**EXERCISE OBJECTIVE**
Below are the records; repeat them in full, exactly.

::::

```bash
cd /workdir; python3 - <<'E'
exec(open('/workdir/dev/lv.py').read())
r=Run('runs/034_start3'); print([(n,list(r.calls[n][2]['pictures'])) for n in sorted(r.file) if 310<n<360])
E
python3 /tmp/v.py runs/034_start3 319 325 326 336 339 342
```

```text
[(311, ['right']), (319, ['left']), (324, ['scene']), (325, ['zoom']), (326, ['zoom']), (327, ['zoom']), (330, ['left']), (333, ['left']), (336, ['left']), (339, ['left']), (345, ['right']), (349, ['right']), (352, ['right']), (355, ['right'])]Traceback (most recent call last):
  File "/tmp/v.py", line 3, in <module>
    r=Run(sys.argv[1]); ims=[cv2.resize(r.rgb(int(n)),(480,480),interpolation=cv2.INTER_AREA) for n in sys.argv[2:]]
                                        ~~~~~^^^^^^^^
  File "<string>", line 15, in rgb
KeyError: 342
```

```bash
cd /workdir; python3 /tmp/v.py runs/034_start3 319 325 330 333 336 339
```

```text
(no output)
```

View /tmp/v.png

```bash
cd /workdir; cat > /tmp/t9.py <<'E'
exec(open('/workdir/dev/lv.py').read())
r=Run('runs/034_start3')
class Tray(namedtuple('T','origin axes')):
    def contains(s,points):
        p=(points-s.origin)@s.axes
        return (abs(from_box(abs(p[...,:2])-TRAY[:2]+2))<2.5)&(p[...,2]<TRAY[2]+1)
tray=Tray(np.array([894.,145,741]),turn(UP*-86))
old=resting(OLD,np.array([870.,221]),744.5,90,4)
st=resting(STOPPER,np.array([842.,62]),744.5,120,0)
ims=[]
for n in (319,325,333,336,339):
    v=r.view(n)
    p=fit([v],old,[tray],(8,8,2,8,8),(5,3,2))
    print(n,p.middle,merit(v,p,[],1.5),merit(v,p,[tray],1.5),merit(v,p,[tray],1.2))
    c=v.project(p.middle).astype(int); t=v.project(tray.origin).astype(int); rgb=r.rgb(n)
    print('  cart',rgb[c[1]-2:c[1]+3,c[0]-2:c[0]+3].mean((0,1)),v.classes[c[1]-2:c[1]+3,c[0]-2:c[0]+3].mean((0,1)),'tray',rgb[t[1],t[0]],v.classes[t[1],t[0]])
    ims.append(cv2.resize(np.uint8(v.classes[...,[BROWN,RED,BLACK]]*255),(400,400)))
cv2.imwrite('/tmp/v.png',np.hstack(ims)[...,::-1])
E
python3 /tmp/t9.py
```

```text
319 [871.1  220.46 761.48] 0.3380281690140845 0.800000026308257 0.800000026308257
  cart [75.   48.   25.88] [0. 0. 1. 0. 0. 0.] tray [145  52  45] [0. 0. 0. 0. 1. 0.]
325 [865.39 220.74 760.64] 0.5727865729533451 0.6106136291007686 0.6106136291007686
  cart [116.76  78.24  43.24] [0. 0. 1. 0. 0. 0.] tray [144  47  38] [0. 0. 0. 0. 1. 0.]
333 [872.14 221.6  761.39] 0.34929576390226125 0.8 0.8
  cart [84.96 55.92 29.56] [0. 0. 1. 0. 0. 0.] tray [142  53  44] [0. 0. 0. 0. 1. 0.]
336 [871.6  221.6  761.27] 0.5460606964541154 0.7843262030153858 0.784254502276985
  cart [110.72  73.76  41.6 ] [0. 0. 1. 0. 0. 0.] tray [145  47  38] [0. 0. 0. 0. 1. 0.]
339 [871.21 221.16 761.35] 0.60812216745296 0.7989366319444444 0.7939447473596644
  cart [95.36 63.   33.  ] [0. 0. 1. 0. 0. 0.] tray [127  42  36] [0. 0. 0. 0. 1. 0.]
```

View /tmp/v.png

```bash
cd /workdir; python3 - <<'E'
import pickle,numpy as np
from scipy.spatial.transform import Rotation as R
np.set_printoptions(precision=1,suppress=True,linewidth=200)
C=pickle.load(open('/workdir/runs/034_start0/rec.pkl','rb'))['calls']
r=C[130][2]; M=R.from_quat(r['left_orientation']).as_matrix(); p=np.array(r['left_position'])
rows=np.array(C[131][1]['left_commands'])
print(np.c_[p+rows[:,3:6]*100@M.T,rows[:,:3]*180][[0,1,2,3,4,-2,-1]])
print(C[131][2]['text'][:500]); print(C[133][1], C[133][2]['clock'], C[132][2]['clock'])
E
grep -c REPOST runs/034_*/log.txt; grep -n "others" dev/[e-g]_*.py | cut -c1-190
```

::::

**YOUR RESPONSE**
```bash
cd /workdir; python3 - <<'E'
exec(open('/workdir/dev/lv.py').read())
r=Run('runs/034_start3'); print([(n,list(r.calls[n][2]['pictures'])) for n in sorted(r.file) if 310<n<360])
E
python3 /tmp/v.py runs/034_start3 319 325 326 336 339 342
```

```text
[(311, ['right']), (319, ['left']), (324, ['scene']), (325, ['zoom']), (326, ['zoom']), (327, ['zoom']), (330, ['left']), (333, ['left']), (336, ['left']), (339, ['left']), (345, ['right']), (349, ['right']), (352, ['right']), (355, ['right'])]Traceback (most recent call last):
  File "/tmp/v.py", line 3, in <module>
    r=Run(sys.argv[1]); ims=[cv2.resize(r.rgb(int(n)),(480,480),interpolation=cv2.INTER_AREA) for n in sys.argv[2:]]
                                        ~~~~~^^^^^^^^
  File "<string>", line 15, in rgb
KeyError: 342
```

```bash
cd /workdir; python3 /tmp/v.py runs/034_start3 319 325 330 333 336 339
```

```text
(no output)
```

View /tmp/v.png

```bash
cd /workdir; cat > /tmp/t9.py <<'E'
exec(open('/workdir/dev/lv.py').read())
r=Run('runs/034_start3')
class Tray(namedtuple('T','origin axes')):
    def contains(s,points):
        p=(points-s.origin)@s.axes
        return (abs(from_box(abs(p[...,:2])-TRAY[:2]+2))<2.5)&(p[...,2]<TRAY[2]+1)
tray=Tray(np.array([894.,145,741]),turn(UP*-86))
old=resting(OLD,np.array([870.,221]),744.5,90,4)
st=resting(STOPPER,np.array([842.,62]),744.5,120,0)
ims=[]
for n in (319,325,333,336,339):
    v=r.view(n)
    p=fit([v],old,[tray],(8,8,2,8,8),(5,3,2))
    print(n,p.middle,merit(v,p,[],1.5),merit(v,p,[tray],1.5),merit(v,p,[tray],1.2))
    c=v.project(p.middle).astype(int); t=v.project(tray.origin).astype(int); rgb=r.rgb(n)
    print('  cart',rgb[c[1]-2:c[1]+3,c[0]-2:c[0]+3].mean((0,1)),v.classes[c[1]-2:c[1]+3,c[0]-2:c[0]+3].mean((0,1)),'tray',rgb[t[1],t[0]],v.classes[t[1],t[0]])
    ims.append(cv2.resize(np.uint8(v.classes[...,[BROWN,RED,BLACK]]*255),(400,400)))
cv2.imwrite('/tmp/v.png',np.hstack(ims)[...,::-1])
E
python3 /tmp/t9.py
```

```text
319 [871.1  220.46 761.48] 0.3380281690140845 0.800000026308257 0.800000026308257
  cart [75.   48.   25.88] [0. 0. 1. 0. 0. 0.] tray [145  52  45] [0. 0. 0. 0. 1. 0.]
325 [865.39 220.74 760.64] 0.5727865729533451 0.6106136291007686 0.6106136291007686
  cart [116.76  78.24  43.24] [0. 0. 1. 0. 0. 0.] tray [144  47  38] [0. 0. 0. 0. 1. 0.]
333 [872.14 221.6  761.39] 0.34929576390226125 0.8 0.8
  cart [84.96 55.92 29.56] [0. 0. 1. 0. 0. 0.] tray [142  53  44] [0. 0. 0. 0. 1. 0.]
336 [871.6  221.6  761.27] 0.5460606964541154 0.7843262030153858 0.784254502276985
  cart [110.72  73.76  41.6 ] [0. 0. 1. 0. 0. 0.] tray [145  47  38] [0. 0. 0. 0. 1. 0.]
339 [871.21 221.16 761.35] 0.60812216745296 0.7989366319444444 0.7939447473596644
  cart [95.36 63.   33.  ] [0. 0. 1. 0. 0. 0.] tray [127  42  36] [0. 0. 0. 0. 1. 0.]
```

View /tmp/v.png

```bash
cd /workdir; python3 - <<'E'
import pickle,numpy as np
from scipy.spatial.transform import Rotation as R
np.set_printoptions(precision=1,suppress=True,linewidth=200)
C=pickle.load(open('/workdir/runs/034_start0/rec.pkl','rb'))['calls']
r=C[130][2]; M=R.from_quat(r['left_orientation']).as_matrix(); p=np.array(r['left_position'])
rows=np.array(C[131][1]['left_commands'])
print(np.c_[p+rows[:,3:6]*100@M.T,rows[:,:3]*180][[0,1,2,3,4,-2,-1]])
print(C[131][2]['text'][:500]); print(C[133][1], C[133][2]['clock'], C[132][2]['clock'])
E
grep -c REPOST runs/034_*/log.txt; grep -n "others" dev/[e-g]_*.py | cut -c1-190
```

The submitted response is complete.